The proposed law provides that a vehicle owner must now execute an affidavit attesting to owning or having consistent and guaranteed daily access to off public street parking space. This now becomes a pre-condition to registration of a new car, used car or even renewal of registration. Such an affidavit should hopefully be provided by the new car dealer or car exchange salesman as free service to negate the disincentive of this added documentary requirement to a sale and registration of a new or pre owned vehicle. With this affidavit on file, the implementing agencies — LTO, PNP, LGU etc. — now have a document to prove that if the car owner is caught parking consistently for at least one week on public streets, he can be charged as reneging on his oath in the submitted affidavit. This makes prosecution and the charging of a fine easier for the implementing agency. Perhaps the the focus of the law should read thus : AN ACT PROHIBITING THE CONSISTENT USE OF PUBLIC ROADS AS PRIVATE GARAGE SPACE.

Enforcing existing No Parking rules

Enforcement? Anyone can report such violations to the implementing agencies, with photographic evidence as supplemental proof. Which, makes us believe that this may be a step too far. In a sense, what is wrong or even lacking in stricter 24/7 enforcement of no parking rules on ALL public streets at least from dawn to dusk or 24 hours for major urban clear-ways and thoroughfares? The better subdivisions and condos have successfully enforced their own no parking regulations. Thus, even with controlled “legal” street parking on private subdivisions, they do not have the congestion seen on uncontrolled public roads.

ETC to the rescue

Now on to the problem of congestion because of the high rate of car sales, just like parking — a scarce resource — road space for traveling should be subjected to a congestion charge.

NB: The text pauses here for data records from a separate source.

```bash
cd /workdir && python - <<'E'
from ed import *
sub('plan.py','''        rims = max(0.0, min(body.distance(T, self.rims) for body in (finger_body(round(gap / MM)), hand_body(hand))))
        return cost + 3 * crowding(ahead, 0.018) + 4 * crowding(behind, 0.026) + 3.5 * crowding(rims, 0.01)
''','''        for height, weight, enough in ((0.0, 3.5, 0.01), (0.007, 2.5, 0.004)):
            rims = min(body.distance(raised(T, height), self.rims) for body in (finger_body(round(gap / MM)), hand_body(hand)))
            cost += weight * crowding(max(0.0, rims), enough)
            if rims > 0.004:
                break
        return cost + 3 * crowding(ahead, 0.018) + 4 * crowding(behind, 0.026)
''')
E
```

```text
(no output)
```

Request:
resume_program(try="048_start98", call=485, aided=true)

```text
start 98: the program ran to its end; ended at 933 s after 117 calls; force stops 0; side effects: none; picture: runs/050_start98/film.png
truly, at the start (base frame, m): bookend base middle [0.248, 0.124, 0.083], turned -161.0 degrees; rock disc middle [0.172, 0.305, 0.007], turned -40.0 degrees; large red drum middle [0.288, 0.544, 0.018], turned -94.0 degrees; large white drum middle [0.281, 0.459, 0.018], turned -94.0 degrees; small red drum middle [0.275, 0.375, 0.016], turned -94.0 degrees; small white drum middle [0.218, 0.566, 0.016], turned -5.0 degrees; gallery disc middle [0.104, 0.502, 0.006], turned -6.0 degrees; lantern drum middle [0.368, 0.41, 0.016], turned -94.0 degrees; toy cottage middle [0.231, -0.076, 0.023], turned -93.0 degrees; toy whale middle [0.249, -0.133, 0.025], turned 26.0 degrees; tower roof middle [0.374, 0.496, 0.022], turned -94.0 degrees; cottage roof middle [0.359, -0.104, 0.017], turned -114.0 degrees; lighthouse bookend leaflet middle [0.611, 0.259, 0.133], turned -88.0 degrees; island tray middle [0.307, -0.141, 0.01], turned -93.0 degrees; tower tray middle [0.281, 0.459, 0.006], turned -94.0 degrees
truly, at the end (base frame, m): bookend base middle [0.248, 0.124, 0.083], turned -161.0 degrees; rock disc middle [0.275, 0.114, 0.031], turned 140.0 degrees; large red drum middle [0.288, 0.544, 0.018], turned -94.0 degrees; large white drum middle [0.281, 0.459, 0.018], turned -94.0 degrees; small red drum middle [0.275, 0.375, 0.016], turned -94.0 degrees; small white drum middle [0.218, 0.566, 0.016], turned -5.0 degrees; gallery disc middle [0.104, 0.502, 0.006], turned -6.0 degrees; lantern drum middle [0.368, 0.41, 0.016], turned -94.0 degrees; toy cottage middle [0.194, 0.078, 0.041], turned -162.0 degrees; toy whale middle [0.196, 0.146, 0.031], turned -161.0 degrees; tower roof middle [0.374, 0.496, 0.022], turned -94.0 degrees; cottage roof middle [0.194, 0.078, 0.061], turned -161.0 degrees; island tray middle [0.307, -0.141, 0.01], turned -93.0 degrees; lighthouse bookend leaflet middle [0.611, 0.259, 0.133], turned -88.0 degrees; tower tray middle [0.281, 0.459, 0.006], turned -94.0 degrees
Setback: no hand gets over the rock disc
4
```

Just like Singapore and London. And like Singapore and London, the congestion charge can be monitored and charged using RFID or DSRC readers on gantries as motorist speed through city streets. ETC tollways users are no strangers to RFID (AutoSweep for Skyway/SLEx and EasyDrive for CAVITEx) and DSRC tags (EasyTrip for NLEx-SCTEx and the defunct E-PASS). Congestion charging can even vary in accordance with the degree of congestion at the time of day. Whether RFID or DSRC, the Metro's main roads can easily adapt to a congestion charging system. Overhead multi-lane gantries with electronic readers can be located every few kms. of EDSA covering certain zones. The more congested zones the motorist crosses, the more he is charged. Rates are higher during peak hour or when the roads get crowded because of floods. AF Payment's BEEP Card as used in the Metro's light rail network may not be ideal as the card needs to be swiped, hence more delays on the road.

Resource allocation

Hence our problem of congestion is not too many cars but not enough roads. Just like our expanding population, the solution is not in abortion, contraception and Euthanasia. 'Tis plain to see as we have an acknowledged 40 year back log for infrastructure. Congestion management isn't rocket science, but it cannot be solved by punishing the right to purchase of individuals and restraint to the right to trade by car manufacturers. Generally speaking, anti-car legislation like the “no garage, no car”, “no ITR, no car”, “no plate no car” and taxing ownership of more than one car does the economy more harm than good. NEDA would find agreement in this and so would the car industry and all the motorists out there, paying taxes to build more roads. We are better off respecting the freedoms of an individual and not adding bureaucratic burdens on them like submission of affidavits for off street parking space. So instead of a no garage no car national law, we might be able to reduce congestion just as well by better and constant enforcement of local government no parking rules. Just like a condo or a private subdivision.